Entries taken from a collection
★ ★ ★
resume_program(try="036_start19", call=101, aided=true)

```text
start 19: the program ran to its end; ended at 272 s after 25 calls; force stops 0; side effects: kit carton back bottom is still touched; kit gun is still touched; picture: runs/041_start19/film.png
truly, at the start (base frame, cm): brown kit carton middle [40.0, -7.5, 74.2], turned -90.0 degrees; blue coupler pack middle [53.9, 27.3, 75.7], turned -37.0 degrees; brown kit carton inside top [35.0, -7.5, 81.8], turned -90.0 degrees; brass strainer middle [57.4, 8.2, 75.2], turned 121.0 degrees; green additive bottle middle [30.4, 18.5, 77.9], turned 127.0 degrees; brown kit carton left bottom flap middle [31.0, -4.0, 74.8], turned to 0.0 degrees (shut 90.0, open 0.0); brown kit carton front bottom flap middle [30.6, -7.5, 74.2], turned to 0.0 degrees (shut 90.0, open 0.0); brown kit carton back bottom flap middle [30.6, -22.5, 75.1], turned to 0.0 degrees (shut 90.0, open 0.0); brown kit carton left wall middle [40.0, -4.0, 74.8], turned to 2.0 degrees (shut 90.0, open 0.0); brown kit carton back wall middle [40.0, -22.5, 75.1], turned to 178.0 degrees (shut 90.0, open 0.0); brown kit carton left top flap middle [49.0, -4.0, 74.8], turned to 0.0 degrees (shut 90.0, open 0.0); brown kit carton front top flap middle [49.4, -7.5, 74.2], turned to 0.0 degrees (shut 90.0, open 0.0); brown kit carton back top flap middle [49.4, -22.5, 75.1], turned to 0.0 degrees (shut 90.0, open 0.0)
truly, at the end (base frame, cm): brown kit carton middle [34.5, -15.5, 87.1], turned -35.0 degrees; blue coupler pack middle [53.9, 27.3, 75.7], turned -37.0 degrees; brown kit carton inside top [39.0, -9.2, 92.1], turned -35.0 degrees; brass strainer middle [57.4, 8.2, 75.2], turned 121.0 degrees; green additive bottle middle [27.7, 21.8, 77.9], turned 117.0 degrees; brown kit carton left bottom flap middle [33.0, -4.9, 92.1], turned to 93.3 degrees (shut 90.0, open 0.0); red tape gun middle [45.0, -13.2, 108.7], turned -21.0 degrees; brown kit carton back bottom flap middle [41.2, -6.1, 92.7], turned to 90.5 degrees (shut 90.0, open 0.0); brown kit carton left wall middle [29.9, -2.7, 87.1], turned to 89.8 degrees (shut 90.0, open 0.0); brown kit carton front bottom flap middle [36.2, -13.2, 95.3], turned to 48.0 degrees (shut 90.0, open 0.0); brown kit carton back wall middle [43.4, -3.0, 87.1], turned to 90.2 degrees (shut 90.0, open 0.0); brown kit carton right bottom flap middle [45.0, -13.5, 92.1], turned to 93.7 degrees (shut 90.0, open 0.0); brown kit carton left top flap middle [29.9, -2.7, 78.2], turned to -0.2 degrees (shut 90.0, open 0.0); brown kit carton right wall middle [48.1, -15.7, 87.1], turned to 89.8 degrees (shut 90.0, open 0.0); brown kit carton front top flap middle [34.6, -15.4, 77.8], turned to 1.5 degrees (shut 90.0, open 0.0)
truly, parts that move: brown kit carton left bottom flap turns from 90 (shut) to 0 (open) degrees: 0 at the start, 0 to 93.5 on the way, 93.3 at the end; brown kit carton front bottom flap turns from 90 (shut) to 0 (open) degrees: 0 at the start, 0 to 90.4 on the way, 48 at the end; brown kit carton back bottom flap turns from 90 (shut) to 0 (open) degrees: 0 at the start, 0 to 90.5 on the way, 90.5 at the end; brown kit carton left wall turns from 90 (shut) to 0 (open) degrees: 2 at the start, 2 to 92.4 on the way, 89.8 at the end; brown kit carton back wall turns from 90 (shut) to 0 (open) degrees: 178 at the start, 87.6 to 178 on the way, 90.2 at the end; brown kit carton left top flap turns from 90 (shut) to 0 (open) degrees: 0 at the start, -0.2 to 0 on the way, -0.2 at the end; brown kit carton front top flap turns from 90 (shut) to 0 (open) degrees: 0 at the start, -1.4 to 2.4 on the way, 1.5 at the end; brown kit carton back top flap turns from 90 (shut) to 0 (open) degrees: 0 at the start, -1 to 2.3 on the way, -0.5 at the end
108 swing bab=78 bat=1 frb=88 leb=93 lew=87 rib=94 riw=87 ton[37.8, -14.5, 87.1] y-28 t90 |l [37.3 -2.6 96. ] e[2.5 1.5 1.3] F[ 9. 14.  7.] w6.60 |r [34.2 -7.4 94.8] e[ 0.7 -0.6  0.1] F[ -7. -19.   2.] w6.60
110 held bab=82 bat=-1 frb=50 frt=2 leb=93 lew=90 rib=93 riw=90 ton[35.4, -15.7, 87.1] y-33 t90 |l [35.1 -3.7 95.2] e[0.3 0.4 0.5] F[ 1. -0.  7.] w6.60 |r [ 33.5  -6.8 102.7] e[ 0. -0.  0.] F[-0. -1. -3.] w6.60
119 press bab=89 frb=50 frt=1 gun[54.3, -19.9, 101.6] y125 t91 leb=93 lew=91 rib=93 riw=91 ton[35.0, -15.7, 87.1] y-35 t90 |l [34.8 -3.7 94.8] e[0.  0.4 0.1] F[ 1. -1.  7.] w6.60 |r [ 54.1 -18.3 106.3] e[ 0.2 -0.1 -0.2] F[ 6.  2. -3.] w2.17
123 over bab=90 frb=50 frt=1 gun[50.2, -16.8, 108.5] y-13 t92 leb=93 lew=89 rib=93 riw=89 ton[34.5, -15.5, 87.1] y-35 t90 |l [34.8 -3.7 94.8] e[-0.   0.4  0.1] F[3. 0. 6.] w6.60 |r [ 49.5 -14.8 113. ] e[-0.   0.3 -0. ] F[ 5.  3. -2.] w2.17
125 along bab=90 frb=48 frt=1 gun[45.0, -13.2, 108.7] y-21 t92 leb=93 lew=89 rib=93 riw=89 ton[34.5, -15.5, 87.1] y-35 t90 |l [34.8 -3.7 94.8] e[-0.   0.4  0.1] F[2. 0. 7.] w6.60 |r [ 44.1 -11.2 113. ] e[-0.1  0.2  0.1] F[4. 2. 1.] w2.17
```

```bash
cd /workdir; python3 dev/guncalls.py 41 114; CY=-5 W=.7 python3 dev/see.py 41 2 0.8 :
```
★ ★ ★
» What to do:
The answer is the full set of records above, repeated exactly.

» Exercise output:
resume_program(try="036_start19", call=101, aided=true)

```text
start 19: the program ran to its end; ended at 272 s after 25 calls; force stops 0; side effects: kit carton back bottom is still touched; kit gun is still touched; picture: runs/041_start19/film.png
truly, at the start (base frame, cm): brown kit carton middle [40.0, -7.5, 74.2], turned -90.0 degrees; blue coupler pack middle [53.9, 27.3, 75.7], turned -37.0 degrees; brown kit carton inside top [35.0, -7.5, 81.8], turned -90.0 degrees; brass strainer middle [57.4, 8.2, 75.2], turned 121.0 degrees; green additive bottle middle [30.4, 18.5, 77.9], turned 127.0 degrees; brown kit carton left bottom flap middle [31.0, -4.0, 74.8], turned to 0.0 degrees (shut 90.0, open 0.0); brown kit carton front bottom flap middle [30.6, -7.5, 74.2], turned to 0.0 degrees (shut 90.0, open 0.0); brown kit carton back bottom flap middle [30.6, -22.5, 75.1], turned to 0.0 degrees (shut 90.0, open 0.0); brown kit carton left wall middle [40.0, -4.0, 74.8], turned to 2.0 degrees (shut 90.0, open 0.0); brown kit carton back wall middle [40.0, -22.5, 75.1], turned to 178.0 degrees (shut 90.0, open 0.0); brown kit carton left top flap middle [49.0, -4.0, 74.8], turned to 0.0 degrees (shut 90.0, open 0.0); brown kit carton front top flap middle [49.4, -7.5, 74.2], turned to 0.0 degrees (shut 90.0, open 0.0); brown kit carton back top flap middle [49.4, -22.5, 75.1], turned to 0.0 degrees (shut 90.0, open 0.0)
truly, at the end (base frame, cm): brown kit carton middle [34.5, -15.5, 87.1], turned -35.0 degrees; blue coupler pack middle [53.9, 27.3, 75.7], turned -37.0 degrees; brown kit carton inside top [39.0, -9.2, 92.1], turned -35.0 degrees; brass strainer middle [57.4, 8.2, 75.2], turned 121.0 degrees; green additive bottle middle [27.7, 21.8, 77.9], turned 117.0 degrees; brown kit carton left bottom flap middle [33.0, -4.9, 92.1], turned to 93.3 degrees (shut 90.0, open 0.0); red tape gun middle [45.0, -13.2, 108.7], turned -21.0 degrees; brown kit carton back bottom flap middle [41.2, -6.1, 92.7], turned to 90.5 degrees (shut 90.0, open 0.0); brown kit carton left wall middle [29.9, -2.7, 87.1], turned to 89.8 degrees (shut 90.0, open 0.0); brown kit carton front bottom flap middle [36.2, -13.2, 95.3], turned to 48.0 degrees (shut 90.0, open 0.0); brown kit carton back wall middle [43.4, -3.0, 87.1], turned to 90.2 degrees (shut 90.0, open 0.0); brown kit carton right bottom flap middle [45.0, -13.5, 92.1], turned to 93.7 degrees (shut 90.0, open 0.0); brown kit carton left top flap middle [29.9, -2.7, 78.2], turned to -0.2 degrees (shut 90.0, open 0.0); brown kit carton right wall middle [48.1, -15.7, 87.1], turned to 89.8 degrees (shut 90.0, open 0.0); brown kit carton front top flap middle [34.6, -15.4, 77.8], turned to 1.5 degrees (shut 90.0, open 0.0)
truly, parts that move: brown kit carton left bottom flap turns from 90 (shut) to 0 (open) degrees: 0 at the start, 0 to 93.5 on the way, 93.3 at the end; brown kit carton front bottom flap turns from 90 (shut) to 0 (open) degrees: 0 at the start, 0 to 90.4 on the way, 48 at the end; brown kit carton back bottom flap turns from 90 (shut) to 0 (open) degrees: 0 at the start, 0 to 90.5 on the way, 90.5 at the end; brown kit carton left wall turns from 90 (shut) to 0 (open) degrees: 2 at the start, 2 to 92.4 on the way, 89.8 at the end; brown kit carton back wall turns from 90 (shut) to 0 (open) degrees: 178 at the start, 87.6 to 178 on the way, 90.2 at the end; brown kit carton left top flap turns from 90 (shut) to 0 (open) degrees: 0 at the start, -0.2 to 0 on the way, -0.2 at the end; brown kit carton front top flap turns from 90 (shut) to 0 (open) degrees: 0 at the start, -1.4 to 2.4 on the way, 1.5 at the end; brown kit carton back top flap turns from 90 (shut) to 0 (open) degrees: 0 at the start, -1 to 2.3 on the way, -0.5 at the end
108 swing bab=78 bat=1 frb=88 leb=93 lew=87 rib=94 riw=87 ton[37.8, -14.5, 87.1] y-28 t90 |l [37.3 -2.6 96. ] e[2.5 1.5 1.3] F[ 9. 14.  7.] w6.60 |r [34.2 -7.4 94.8] e[ 0.7 -0.6  0.1] F[ -7. -19.   2.] w6.60
110 held bab=82 bat=-1 frb=50 frt=2 leb=93 lew=90 rib=93 riw=90 ton[35.4, -15.7, 87.1] y-33 t90 |l [35.1 -3.7 95.2] e[0.3 0.4 0.5] F[ 1. -0.  7.] w6.60 |r [ 33.5  -6.8 102.7] e[ 0. -0.  0.] F[-0. -1. -3.] w6.60
119 press bab=89 frb=50 frt=1 gun[54.3, -19.9, 101.6] y125 t91 leb=93 lew=91 rib=93 riw=91 ton[35.0, -15.7, 87.1] y-35 t90 |l [34.8 -3.7 94.8] e[0.  0.4 0.1] F[ 1. -1.  7.] w6.60 |r [ 54.1 -18.3 106.3] e[ 0.2 -0.1 -0.2] F[ 6.  2. -3.] w2.17
123 over bab=90 frb=50 frt=1 gun[50.2, -16.8, 108.5] y-13 t92 leb=93 lew=89 rib=93 riw=89 ton[34.5, -15.5, 87.1] y-35 t90 |l [34.8 -3.7 94.8] e[-0.   0.4  0.1] F[3. 0. 6.] w6.60 |r [ 49.5 -14.8 113. ] e[-0.   0.3 -0. ] F[ 5.  3. -2.] w2.17
125 along bab=90 frb=48 frt=1 gun[45.0, -13.2, 108.7] y-21 t92 leb=93 lew=89 rib=93 riw=89 ton[34.5, -15.5, 87.1] y-35 t90 |l [34.8 -3.7 94.8] e[-0.   0.4  0.1] F[2. 0. 7.] w6.60 |r [ 44.1 -11.2 113. ] e[-0.1  0.2  0.1] F[4. 2. 1.] w2.17
```

```bash
cd /workdir; python3 dev/guncalls.py 41 114; CY=-5 W=.7 python3 dev/see.py 41 2 0.8 :
```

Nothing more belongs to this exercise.